Since Lasch published his book in the mid-1990s, the sidelining of old-time editors, essayists and orators, who made no secret of their agendas and biases, has gained momentum. Today, cut and paste ‘churnalism’, which is largely based on information fed by a growing army of public relations consultants, is predominant within the media.

This contemporary media and political culture, of course, pleases advertisers who wish to be associated with respectability. But it has seriously undermined the media’s once-prized role as the facilitator of proper public debate. And over time it has created fertile ground for the likes of Trump to connect with the masses by bursting the media bubble with a loud bang by refusing to play the game set out in the official instruction manual. Put another way, the media’s weakness is Trump’s strength. Beyond the expression of incomprehension, insults and a futile search for a conspiratorial explanation to account for Trump’s success, he stands unchallenged in the public arena. It seems that the best hope people have of ousting him is an indictment, which is hardly inspiring.

On a grander scale, this explains, I suggest, why the media today holds little to no sway over large sections of Western public opinion. It also explains, I suspect, why the media and their favoured politicians appear impotent in the face of populists who have a better sense of what really concerns the mass public in our polarized societies. As Kurtz argues superbly, journalism has lost the plot because it has become too emotionally involved. And more worrying still, they are totally detached from the issues that trouble large sections of the mass public.

At the heart of this issue is a failure of leadership and professionalism within the media itself. However, public relations could play an invaluable role in improving the climate of public debate.

We are in a great position to help our friends in the media get their argumentative voices back. Though I accept that our contribution shall never be as useful as journalism’s might be. That is because we are much more constrained by our paymasters than are self-driven freewheeling hacks in the fourth estate. But if individual PR professionals have their hands tied, that provides no excuse for our professional bodies to be bound by the same self-interested caution. Because what our society requires urgently, before things become irreconcilable, is the restoration of proper robust debate in which opposing sides engage and listen to each other.

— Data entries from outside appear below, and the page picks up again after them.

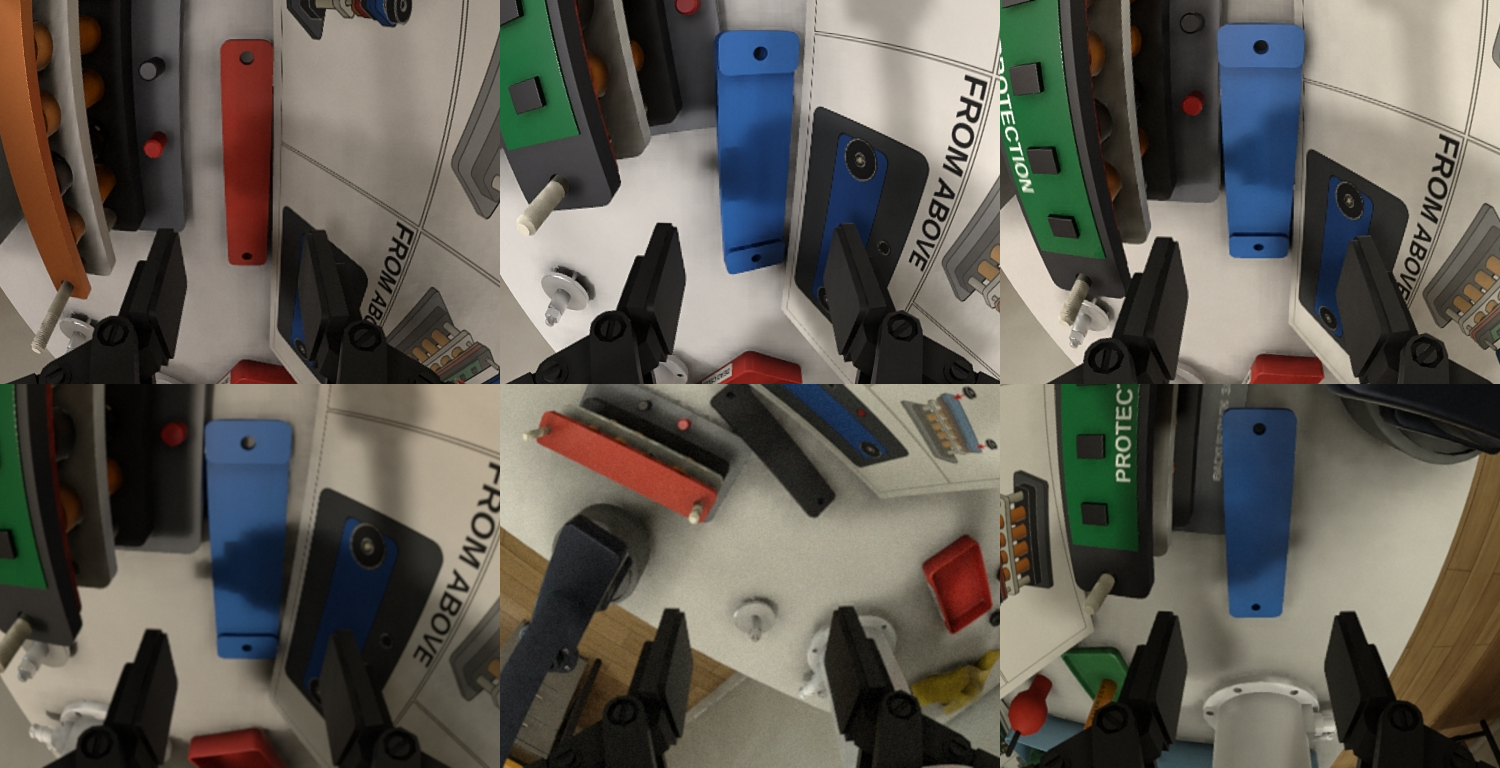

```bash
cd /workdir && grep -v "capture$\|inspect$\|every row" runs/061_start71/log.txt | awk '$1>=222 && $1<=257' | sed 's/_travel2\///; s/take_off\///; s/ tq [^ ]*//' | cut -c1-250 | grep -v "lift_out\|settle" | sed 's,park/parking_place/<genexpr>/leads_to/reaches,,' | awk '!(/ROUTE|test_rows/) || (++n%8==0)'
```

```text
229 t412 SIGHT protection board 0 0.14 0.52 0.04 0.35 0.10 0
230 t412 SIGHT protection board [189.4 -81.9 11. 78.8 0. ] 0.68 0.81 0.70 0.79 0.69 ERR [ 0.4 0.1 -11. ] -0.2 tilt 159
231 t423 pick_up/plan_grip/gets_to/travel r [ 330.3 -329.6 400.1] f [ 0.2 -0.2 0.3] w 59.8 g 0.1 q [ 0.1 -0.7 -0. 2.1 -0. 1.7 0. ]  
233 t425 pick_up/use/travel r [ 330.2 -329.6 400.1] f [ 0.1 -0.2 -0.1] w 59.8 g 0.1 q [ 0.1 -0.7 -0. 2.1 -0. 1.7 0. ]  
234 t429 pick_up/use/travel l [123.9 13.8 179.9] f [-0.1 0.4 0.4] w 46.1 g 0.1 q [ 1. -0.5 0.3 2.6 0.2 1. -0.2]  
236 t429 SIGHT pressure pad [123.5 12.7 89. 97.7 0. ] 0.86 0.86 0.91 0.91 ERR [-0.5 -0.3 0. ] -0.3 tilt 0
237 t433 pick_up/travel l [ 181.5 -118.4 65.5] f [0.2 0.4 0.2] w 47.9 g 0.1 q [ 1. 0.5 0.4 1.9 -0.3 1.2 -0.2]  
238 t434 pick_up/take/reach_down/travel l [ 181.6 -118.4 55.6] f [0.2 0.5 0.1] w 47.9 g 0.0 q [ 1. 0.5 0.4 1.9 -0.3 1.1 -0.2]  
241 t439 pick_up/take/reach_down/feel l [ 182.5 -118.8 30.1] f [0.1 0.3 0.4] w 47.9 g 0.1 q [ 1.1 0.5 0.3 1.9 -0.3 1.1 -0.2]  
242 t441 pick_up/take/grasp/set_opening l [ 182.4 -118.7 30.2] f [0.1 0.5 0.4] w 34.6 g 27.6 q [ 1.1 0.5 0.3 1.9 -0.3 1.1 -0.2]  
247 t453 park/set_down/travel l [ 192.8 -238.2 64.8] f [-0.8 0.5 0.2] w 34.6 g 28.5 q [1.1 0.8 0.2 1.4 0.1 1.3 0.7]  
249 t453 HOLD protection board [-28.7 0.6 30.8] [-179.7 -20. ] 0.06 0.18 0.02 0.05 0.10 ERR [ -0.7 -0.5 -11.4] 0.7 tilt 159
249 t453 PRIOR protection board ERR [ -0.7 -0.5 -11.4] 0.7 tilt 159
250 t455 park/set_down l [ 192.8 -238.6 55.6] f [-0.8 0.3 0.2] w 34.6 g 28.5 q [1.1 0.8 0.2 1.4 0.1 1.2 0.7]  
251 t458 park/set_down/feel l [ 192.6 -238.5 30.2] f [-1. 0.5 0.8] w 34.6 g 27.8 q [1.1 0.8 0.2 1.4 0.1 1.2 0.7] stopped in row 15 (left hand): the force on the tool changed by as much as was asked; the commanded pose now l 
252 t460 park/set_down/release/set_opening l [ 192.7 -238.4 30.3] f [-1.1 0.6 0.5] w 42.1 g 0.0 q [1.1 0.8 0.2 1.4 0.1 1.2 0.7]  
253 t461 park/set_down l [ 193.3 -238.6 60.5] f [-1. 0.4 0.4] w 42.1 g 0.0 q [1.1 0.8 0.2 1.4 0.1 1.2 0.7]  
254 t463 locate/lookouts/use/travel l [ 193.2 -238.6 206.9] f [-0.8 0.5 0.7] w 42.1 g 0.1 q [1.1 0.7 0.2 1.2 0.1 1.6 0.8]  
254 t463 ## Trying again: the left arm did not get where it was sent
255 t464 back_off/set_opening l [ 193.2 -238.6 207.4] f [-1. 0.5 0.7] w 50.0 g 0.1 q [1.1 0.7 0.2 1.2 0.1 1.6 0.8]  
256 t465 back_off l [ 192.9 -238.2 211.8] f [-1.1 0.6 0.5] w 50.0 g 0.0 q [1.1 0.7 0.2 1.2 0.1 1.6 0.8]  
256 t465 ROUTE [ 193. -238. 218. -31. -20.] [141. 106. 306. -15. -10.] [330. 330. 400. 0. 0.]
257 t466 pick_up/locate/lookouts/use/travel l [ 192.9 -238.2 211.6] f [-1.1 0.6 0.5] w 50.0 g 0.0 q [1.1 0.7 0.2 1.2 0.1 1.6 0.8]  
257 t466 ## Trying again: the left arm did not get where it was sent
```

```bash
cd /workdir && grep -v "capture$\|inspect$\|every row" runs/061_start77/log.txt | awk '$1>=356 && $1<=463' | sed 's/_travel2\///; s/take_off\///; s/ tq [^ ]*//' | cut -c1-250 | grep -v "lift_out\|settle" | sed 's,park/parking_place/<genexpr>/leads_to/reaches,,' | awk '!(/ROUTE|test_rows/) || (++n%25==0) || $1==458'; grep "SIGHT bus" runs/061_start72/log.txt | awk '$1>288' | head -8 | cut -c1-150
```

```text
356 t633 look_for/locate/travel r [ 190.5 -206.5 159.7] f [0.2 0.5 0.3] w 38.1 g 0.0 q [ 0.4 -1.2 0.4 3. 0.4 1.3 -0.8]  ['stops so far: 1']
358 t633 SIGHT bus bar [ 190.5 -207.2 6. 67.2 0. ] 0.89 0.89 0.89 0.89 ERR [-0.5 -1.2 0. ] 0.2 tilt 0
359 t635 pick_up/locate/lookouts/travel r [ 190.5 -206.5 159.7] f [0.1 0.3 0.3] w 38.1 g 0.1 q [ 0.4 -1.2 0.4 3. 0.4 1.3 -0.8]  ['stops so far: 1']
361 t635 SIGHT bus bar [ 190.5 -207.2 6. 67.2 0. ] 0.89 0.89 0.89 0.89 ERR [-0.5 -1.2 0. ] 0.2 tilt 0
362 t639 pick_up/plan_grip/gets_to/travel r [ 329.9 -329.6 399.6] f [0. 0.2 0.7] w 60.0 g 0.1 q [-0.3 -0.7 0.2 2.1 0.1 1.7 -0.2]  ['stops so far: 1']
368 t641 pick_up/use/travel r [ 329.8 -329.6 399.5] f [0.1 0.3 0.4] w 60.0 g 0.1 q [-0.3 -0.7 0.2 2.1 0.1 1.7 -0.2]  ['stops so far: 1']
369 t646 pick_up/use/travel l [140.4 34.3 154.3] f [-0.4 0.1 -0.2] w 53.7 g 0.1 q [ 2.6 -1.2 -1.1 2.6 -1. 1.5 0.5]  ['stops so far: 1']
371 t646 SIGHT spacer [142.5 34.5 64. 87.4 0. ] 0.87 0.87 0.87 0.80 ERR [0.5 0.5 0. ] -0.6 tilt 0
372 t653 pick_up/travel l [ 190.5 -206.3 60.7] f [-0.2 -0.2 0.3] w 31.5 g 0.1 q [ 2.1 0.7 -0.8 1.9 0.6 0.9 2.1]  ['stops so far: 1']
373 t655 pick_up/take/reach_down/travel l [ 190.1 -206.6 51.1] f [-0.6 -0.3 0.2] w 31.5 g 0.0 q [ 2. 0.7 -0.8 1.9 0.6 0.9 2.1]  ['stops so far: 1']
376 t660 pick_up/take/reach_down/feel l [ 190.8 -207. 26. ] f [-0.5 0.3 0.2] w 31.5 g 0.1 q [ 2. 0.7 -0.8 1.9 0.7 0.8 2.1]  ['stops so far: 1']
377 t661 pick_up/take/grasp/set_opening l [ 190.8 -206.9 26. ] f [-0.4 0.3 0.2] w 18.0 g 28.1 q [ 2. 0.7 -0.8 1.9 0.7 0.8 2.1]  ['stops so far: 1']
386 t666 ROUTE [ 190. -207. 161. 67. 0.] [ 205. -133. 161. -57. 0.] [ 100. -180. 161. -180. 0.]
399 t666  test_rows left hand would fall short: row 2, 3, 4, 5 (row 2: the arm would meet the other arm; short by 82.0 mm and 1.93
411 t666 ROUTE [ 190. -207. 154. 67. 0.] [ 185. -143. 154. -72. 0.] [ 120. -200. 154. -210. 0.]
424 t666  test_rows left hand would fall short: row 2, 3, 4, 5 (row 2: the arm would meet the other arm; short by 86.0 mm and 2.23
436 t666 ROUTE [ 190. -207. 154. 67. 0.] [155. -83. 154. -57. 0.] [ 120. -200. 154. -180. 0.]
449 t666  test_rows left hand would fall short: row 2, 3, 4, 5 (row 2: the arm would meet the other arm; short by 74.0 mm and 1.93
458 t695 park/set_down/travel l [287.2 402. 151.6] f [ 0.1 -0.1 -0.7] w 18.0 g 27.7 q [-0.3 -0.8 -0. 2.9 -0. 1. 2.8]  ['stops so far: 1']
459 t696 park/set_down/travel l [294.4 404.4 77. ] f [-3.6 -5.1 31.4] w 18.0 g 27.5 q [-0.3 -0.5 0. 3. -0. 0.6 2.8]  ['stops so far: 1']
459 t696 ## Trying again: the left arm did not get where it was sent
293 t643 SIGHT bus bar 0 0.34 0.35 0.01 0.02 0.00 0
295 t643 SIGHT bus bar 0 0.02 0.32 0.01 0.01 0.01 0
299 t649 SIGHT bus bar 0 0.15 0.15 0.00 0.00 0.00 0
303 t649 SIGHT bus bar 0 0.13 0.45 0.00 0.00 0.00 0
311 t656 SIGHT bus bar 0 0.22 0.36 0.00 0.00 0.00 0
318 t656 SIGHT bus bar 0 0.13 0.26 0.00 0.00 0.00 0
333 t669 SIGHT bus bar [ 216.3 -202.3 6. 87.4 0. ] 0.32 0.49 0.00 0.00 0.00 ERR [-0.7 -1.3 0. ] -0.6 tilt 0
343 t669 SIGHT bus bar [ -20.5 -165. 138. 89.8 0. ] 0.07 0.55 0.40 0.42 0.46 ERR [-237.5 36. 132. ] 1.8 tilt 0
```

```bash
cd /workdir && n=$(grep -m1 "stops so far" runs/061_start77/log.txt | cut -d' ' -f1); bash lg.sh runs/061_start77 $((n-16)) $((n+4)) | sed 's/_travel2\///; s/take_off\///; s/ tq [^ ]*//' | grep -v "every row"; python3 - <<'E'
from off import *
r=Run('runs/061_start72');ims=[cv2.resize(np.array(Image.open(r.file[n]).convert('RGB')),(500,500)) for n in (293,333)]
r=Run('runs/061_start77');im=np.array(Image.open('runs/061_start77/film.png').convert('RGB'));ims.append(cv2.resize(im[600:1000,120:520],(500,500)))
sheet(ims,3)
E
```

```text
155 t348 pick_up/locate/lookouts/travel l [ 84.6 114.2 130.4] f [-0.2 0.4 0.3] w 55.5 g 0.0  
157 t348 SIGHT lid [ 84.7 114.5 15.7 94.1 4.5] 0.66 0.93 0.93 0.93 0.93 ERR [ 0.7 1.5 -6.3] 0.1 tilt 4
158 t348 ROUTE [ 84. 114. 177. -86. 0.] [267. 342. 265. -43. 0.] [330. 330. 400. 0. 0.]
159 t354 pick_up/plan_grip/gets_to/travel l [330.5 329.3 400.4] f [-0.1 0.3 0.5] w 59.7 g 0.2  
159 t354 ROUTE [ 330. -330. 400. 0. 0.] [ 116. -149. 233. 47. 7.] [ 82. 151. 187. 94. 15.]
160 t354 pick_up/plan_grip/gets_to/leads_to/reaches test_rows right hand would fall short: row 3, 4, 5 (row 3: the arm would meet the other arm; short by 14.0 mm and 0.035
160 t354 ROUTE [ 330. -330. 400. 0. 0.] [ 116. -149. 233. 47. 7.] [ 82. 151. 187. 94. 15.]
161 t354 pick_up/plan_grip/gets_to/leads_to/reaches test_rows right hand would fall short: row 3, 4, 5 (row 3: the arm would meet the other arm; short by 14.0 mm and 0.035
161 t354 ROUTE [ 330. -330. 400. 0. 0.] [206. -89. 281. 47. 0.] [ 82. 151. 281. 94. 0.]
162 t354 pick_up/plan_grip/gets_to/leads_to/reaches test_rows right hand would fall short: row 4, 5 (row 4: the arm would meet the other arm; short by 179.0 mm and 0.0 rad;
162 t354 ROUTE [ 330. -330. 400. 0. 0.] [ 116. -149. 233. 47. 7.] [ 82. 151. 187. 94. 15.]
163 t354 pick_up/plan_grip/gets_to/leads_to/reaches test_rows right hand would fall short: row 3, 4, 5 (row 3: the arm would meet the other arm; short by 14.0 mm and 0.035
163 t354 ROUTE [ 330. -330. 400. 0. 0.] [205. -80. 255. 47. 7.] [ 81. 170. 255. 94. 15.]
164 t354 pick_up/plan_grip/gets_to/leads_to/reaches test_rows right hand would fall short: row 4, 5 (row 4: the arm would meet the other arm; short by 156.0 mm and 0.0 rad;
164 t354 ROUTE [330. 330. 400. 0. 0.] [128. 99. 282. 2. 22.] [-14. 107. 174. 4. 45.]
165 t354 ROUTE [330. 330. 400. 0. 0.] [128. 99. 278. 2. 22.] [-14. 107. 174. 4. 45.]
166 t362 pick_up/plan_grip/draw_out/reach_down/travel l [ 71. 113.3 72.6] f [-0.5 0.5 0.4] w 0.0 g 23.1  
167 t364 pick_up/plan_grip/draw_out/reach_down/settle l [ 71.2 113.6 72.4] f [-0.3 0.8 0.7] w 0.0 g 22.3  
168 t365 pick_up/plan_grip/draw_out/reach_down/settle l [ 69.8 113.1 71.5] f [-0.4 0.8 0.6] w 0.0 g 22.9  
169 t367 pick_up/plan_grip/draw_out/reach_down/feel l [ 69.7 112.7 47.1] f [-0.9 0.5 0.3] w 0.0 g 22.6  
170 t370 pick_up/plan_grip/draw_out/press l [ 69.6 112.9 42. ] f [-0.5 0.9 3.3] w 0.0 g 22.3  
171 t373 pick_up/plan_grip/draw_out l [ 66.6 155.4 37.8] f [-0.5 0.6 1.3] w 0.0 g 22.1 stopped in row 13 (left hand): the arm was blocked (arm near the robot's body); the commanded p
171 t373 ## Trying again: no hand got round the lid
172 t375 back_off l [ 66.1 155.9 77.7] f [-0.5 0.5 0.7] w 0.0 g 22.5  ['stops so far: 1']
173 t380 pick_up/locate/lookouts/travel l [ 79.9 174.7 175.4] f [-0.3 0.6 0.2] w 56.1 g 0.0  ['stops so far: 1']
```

One response to “Media’s lost art of public debate keeps Trump in power”

  1. Gavin Carter says:

    Excellent article Paul. Imagine how the media would report Trump’s FBI and CIA spying on Bernie Sanders 2020 campaign – as the Wall Street Journal puts it today. The U.S. media establishment was so enamored with Obama, and hates Trump so much, that they can’t report honestly on the greatest scandal in American politics since Watergate. In fact, they are part of the conspiracy! It is also worth noting that the BBC and European wires simply follow the reporting line put out by the NYT and WaPo. They are poodles and this leads to mass confusion in Europe about what is really happening in the States and why… The one thing Kurtz misses in his book is to add information about the prominent journalists he references – their history, background and political biases. Journalists like Kurtz just don’t like writing about this because they pretend journalists are still basically objective and such material is therefore irrelevant or even vulgar. But, as he demonstrates, today’s churnalists are not like old time journalists!